A primeira vez q experimentei a sensação de afogamento, contava uns 6 ou 7 anos, numa piscina de hotel, creio q no Guarujá. Lembro q, muito confiante, já sabia mergulhar, e a piscina tinha um fundo em declive. Já tendo explorado toda a parte q me dava pé sem nenhum revés, comecei a fazer minhas gracinhas, me aventurando no fundo até q numa dessas o fôlego faltou, o pé não encontrou o chão, a boca não encontrou ar, comecei a engolir água, me debater como uma lagartixa. Batendo as mãozinhas na superfície, pra meu grande alívio, alguém, creio q Regina, percebeu minha aflição e me puxou pra cima. Cuspindo água, me agarrei no deck e me dei conta q ainda era criança, indefesa, apesar de me sentir muito adulta. O tomei como lição e não restou disso nenhum temor de fazer futuros mergulhos.
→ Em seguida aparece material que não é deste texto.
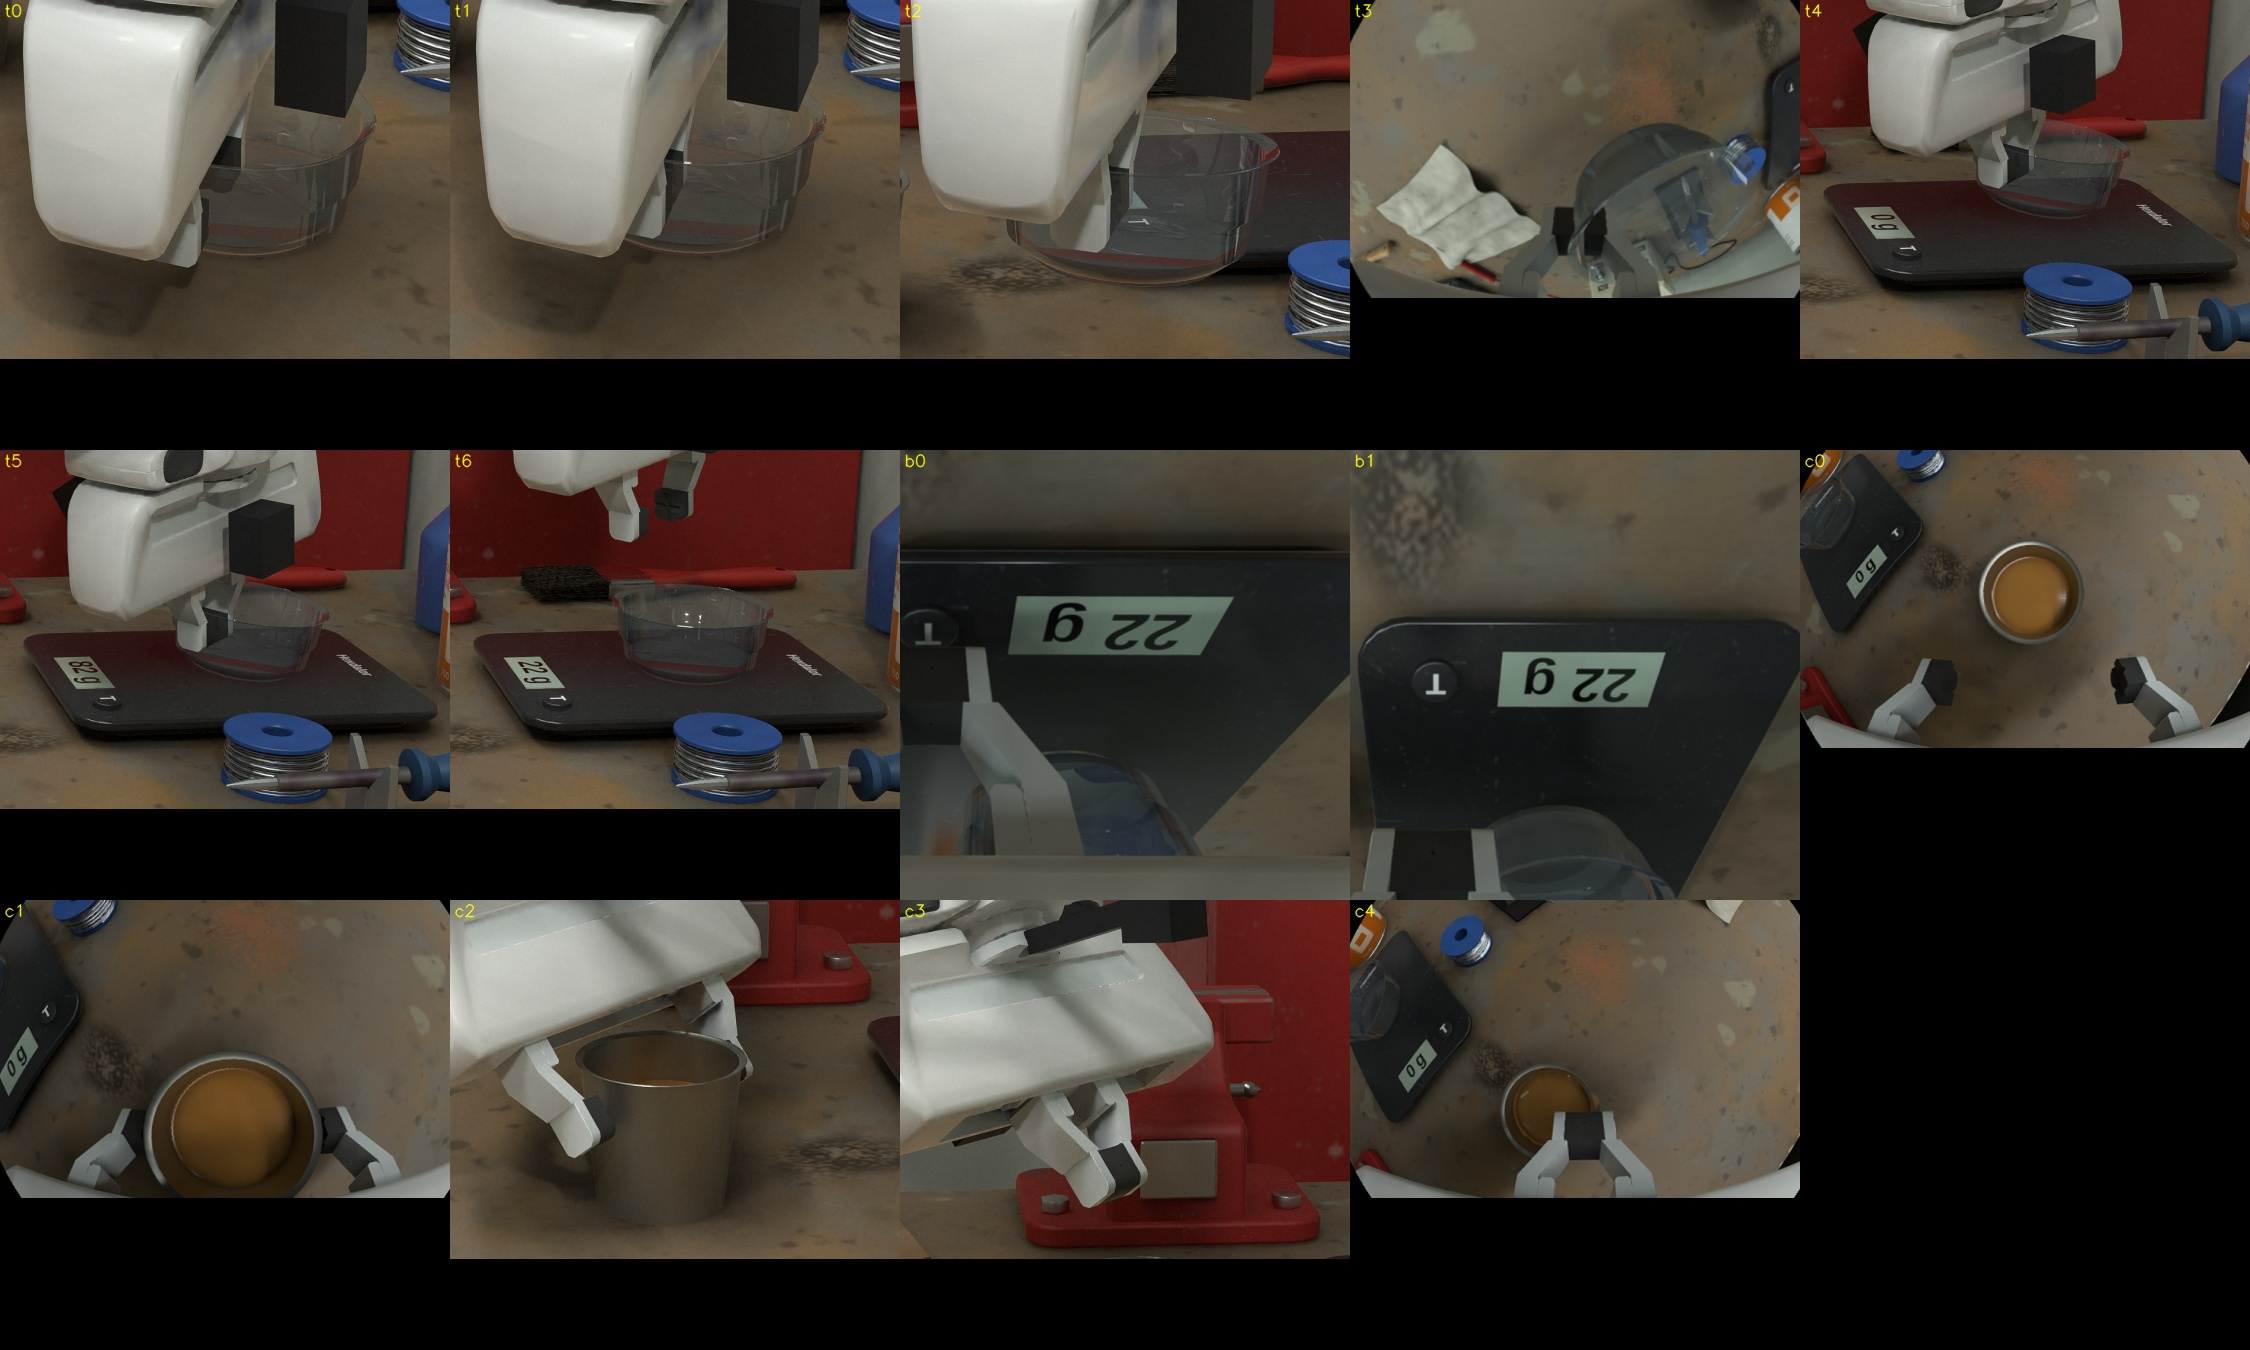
Aprendi a boiar com uns 10 ou 11 anos, na praia da Barra da Tijuca, no Rio de Janeiro. Meu único tio, Renê, acabara de se casar com uma bela paranaense, minha tia Marilurdes, e para q todos se familiarizassem, fomos visitar os recém-casados em seu apartamento em Jacarepaguá: eu, Cristhiane, Patrícia, e meus avós Tula e Morzinho. Lembro q quando chegamos de carro ao Rio era aniversário de Cristhiane, 28 de dezembro, e justo nesta data o covarde Guilherme de Pádua assassinara Daniella Peres, filha da novelista Glória Peres.
Numa ida à praia da Barra, vi minha irmã do meio, Patrícia, magicamente suspensa na superfície da água. Perguntei-lhe como era capaz de fazer isso. Cheia de marra, me deu uma de suas comuns desancadas e me disse q estava boiando, e q para fazer isso não precisava saber nenhuma técnica ninja, bastava "relaxar o corpo e não ter medo, q o corpo bóia sozinho, pois 'bosta não afunda'." (palavras dela).
Tentei imitá-la 1, 2, 3 vezes, sem sucesso. Eu afundava. Tentava deitar na água, mas ao estirar os braços, sempre ia pra baixo, e lutava para voltar à tona. Virei pra Patrícia e disse: "eu não devo ser feita de bosta, pq eu afundo!". Ela riu e disse q todos somos feitos da mesma coisa, q o "macete" era "não ter medo de se afogar, não lutar contra a água".
Com dezenas de tentativas, aos poucos fui compreendendo o q ela queria dizer. Q eu não devia encarar a água como uma inimiga contra a qual lutar, mas como uma parceira da qual me aproveitar, ou uma companheira a saber controlar. Sim, a água era potencialmente fatal, se eu não soubesse corretamente me comportar nela. Mas podia ser fonte de diversão, relaxamento, se eu soubesse compreendê-la e decodificasse a "etiqueta" do bom nadador. Se antes eu a achava ameaçadora, quando a conheci e comecei a desvendar seus segredos, passei a amá-la. Me tornei ótima nadadora, e capaz de boiar tanto no mar como na piscina.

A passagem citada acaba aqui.